世界の競馬種には、2つの品種が存在します。それぞれ、サラブレッドとアングロアラブと呼ばれるものです。このうち、アングロアラブがいわゆるアラブ種と呼ばれています。
元々、競馬は血統を第一に考えて配合されるブラッドスポーツです。究極の血統を残すために考えられたのがサラブレッドと呼ばれるものであり、スピードを優先して配合が考えられていきました。サラブレッドの歴史は非常に長く、その歴史は既に数百年にもなります。世界中でレースが行われてきたのも、より優秀な血筋、つまり血を残すために優秀なサラブレッドを選別するためです。サラブレッドは、血統が何よりも大切なので血統書が存在しないものはその名称を与えられません。ですから、血統を辿ると全ての父にたどり着くこともできる魅力的なものです。
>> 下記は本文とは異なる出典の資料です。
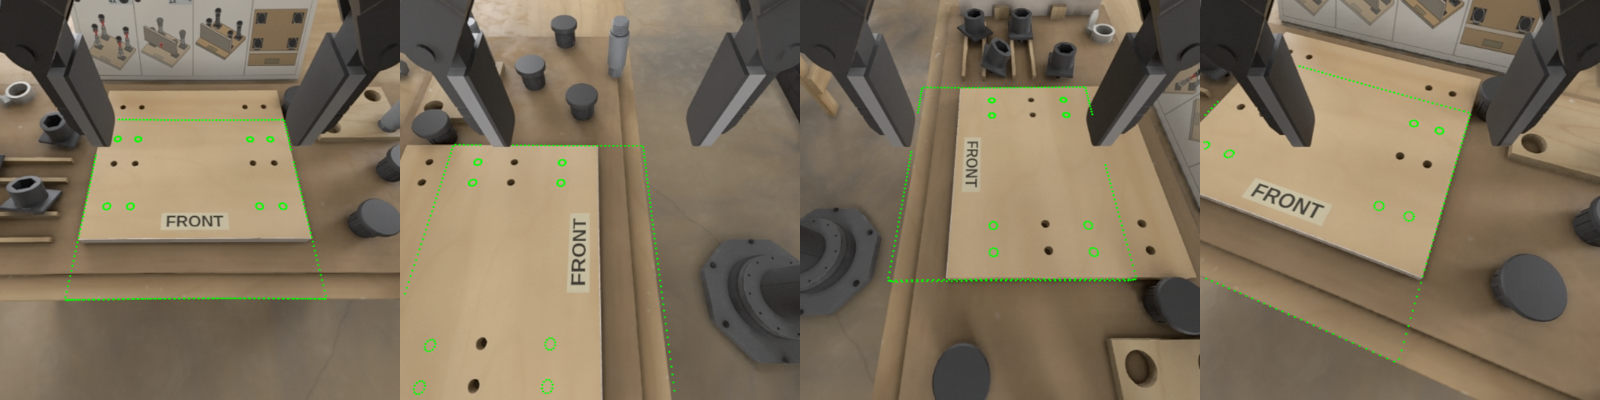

しかし、スピード優先主義で考えられたサラブレッドにはいくつかの問題点も存在します。その大きな問題点として、虚弱体質が挙げられます。サラブレッドは、スピードを求めるあまりに近親配合を重ねて、虚弱体質の馬が多くなっているという側面がありました。実際に、サラブレッドは起源をさかのぼるとたった3頭の種牡馬に行きつきます。世界中に存在しているサラブレッドは、過去存在していた優秀な血を残すために何度もこういった近親配合を行いました。その結果、体質的に弱い馬が量産される形になったわけです。
そこで重要視されたのが、体質的に丈夫だったアラブ種です。アラブ種は、サラブレッドのようにスピード重視で考えられたタイプではなく、数千年も前から存在していた原種と呼ばれるものを利用しています。アラブ種と呼ばれるものは、この原種となっているアラブとサラブレッドを交配して作られたものであるため、スピード能力は劣るものの健康面で優秀であるというメリットが存在します。実際に、日本でもこのアラブ種を主としたレースが行われていた過去が存在します。
日本でレースが行われていた時代では、サラブレッドを主とした競走をサラ系、アラブ種を主とした競走をアラ系と呼んでいました。実は、日本では現在でもその名残りが残っていて競走名にサラ系という名称が残っています。こういった名称が残っているのも、過去に別の品種であったアラ系が存在してからに他なりません。ただ日本には、既に純潔の原種であるアラブは数えるほどしか存在しませんが、世界的には未だにこのアラブ種を主として競走を行っているところも多いです。